President’s foreign investment commitment will challenge his administration

One of the important takeaways from the visit to Guyana by a Ghanaian delegation led by that country’s Vice President, Dr Mahamudu Bawumia, and which included members of the Ghanaian private sector was the overwhelming emphasis which the public side of the engagements placed on a strong private sector-driven investment regime between the two countries, particularly the public pronouncement made by President Irfaan Ali on the subject of the importance of creating a convivial investment climate here.

What should be particularly noted were the emphatic pronouncements made by President Ali on the role which he sees the private sector playing in the shaping of relations between the two countries, going forward.
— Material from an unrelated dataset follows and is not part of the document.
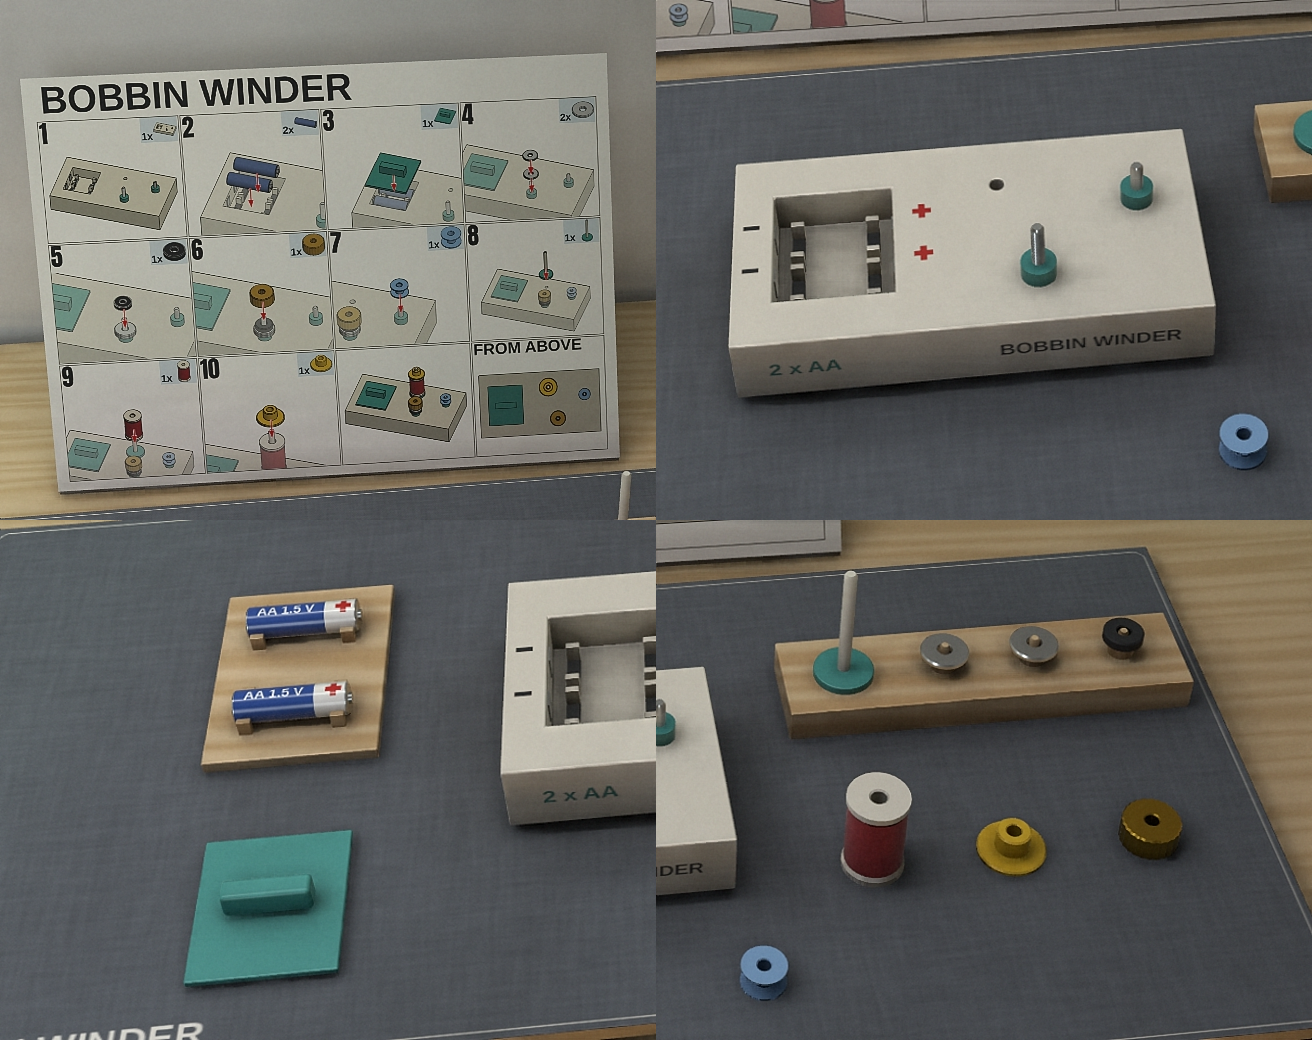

For his part, the Ghanaian Vice President used the forum of a high-level bilateral engagement that formed part of the agenda for the visit to declare that the success of what he sees as a growing strategic partnership between the two countries will depend, considerably, on the productive participation of the private sector in both countries. Taken together, it would appear that the pronouncements, first, by President Ali, and afterwards by Vice President Bawumia, are underpinned by a common understanding of the direction in which relations between their two countries are headed.

 What, in the opinion of the Ghanaian Vice President, has been the catalyst for the recent acceleration of relations between Guyana and Ghana has been the upsurge of growth in the respective economies and the enabling environment which this provides for the respective private sectors to enhance business ties between them. For his part, President Ali sought in his own presentation on the prospects for enhanced private sector relations between Guyana and Ghana, to seek to expunge the bogeyman of official ‘red tape’ and other non-official stumbling blocks that have historically blighted external perceptions of the country’s investment regime.

The standout feature of the bilateral engagements arising out of the Ghanaian Vice President’s visit has been the voluminous expressions of intent on both sides that, going forward, relations between the two countries will be driven by the private sector. This undertaking even went as far as identifying some specific likely investment-related areas including mining and tourism. Here, one expects that the two countries will move in the direction of creating specific frameworks within which the various investment initiatives will proceed and that these will be shaped in such a manner as to ensure that investors derive meaningful returns therefrom and, crucially, that they redound to the benefit of the respective economies in the areas of job creation and economic growth.

 It is, however, not so much the shaping of what one might call the rules of engagement (an Investment Code) that becomes an issue, but the manner in which those rules are administered that has long been the real challenge for Guyana. Over time the burdensomeness of ‘red tape,’ bureaucratic stumbling blocks and convoluted anomalies that depart sharply from documented procedures have served to make a nonsense of laid down investment rules and procedures that are intended to guide exchanges with would-be investors.

Unfortunately, all too often, mountains of ‘red tape’ militate against expeditiousness and radical departures from the laid-down investment procedures send potential investors in directions that vary from the original brief and which, frequently, are undocumented adds-on  put there for the material benefit of ubiquitous middle men. We have grown used to stories told by potential investors about the sudden appearance of ‘watchers’ boasting possession of ‘green lights’ that open closed doors through which investment ‘traffic’ must pass before they secure ‘final’ approval. The view that these ‘diversions’ from the path along which investment transactions are intended to proceed are, for the most part, conduits for kickbacks have never really been seriously addressed by government.

When the Guyana Office for Investment (GO-Invest) was established in 1994 as a semi-autonomous body under the Ministry of Business, it was publicly declared that the body was answerable to a Board of Directors which included representatives of the private sector and that its function was to facilitate access to “Guyana’s diverse investment portfolio.” No one any longer makes any pretence that GO-Invest, working within the strictures of clearly laid-down rules, any longer represents the last word in the green-lighting of investment applications. GO-Invest, to be honest, has long been buried under various other ill-defined ‘back door’ arrangements that have seen the ‘farming out’ of authority for clearing various types on investments to assorted ‘gatekeepers’ who understand the strategic significance of the authority ‘vested’ in them.

 The opportunity afforded by what one might call ‘the Ghana opening’ can only be optimised if President Ali’s administration is able to create an investment climate that offers potential investors ample and unimpeded opportunity to take full advantage of the commitment which he personally gave to the visiting Ghanaians. To do so, the President will have to provide iron-clad assurances that the system is no longer dotted by obsequious ‘middle men’ armed with influence pedalling prerogatives that supersedes the authority of the state agencies legitimately and possessed of the authority to entertain and expedite matters pertaining to foreign investment.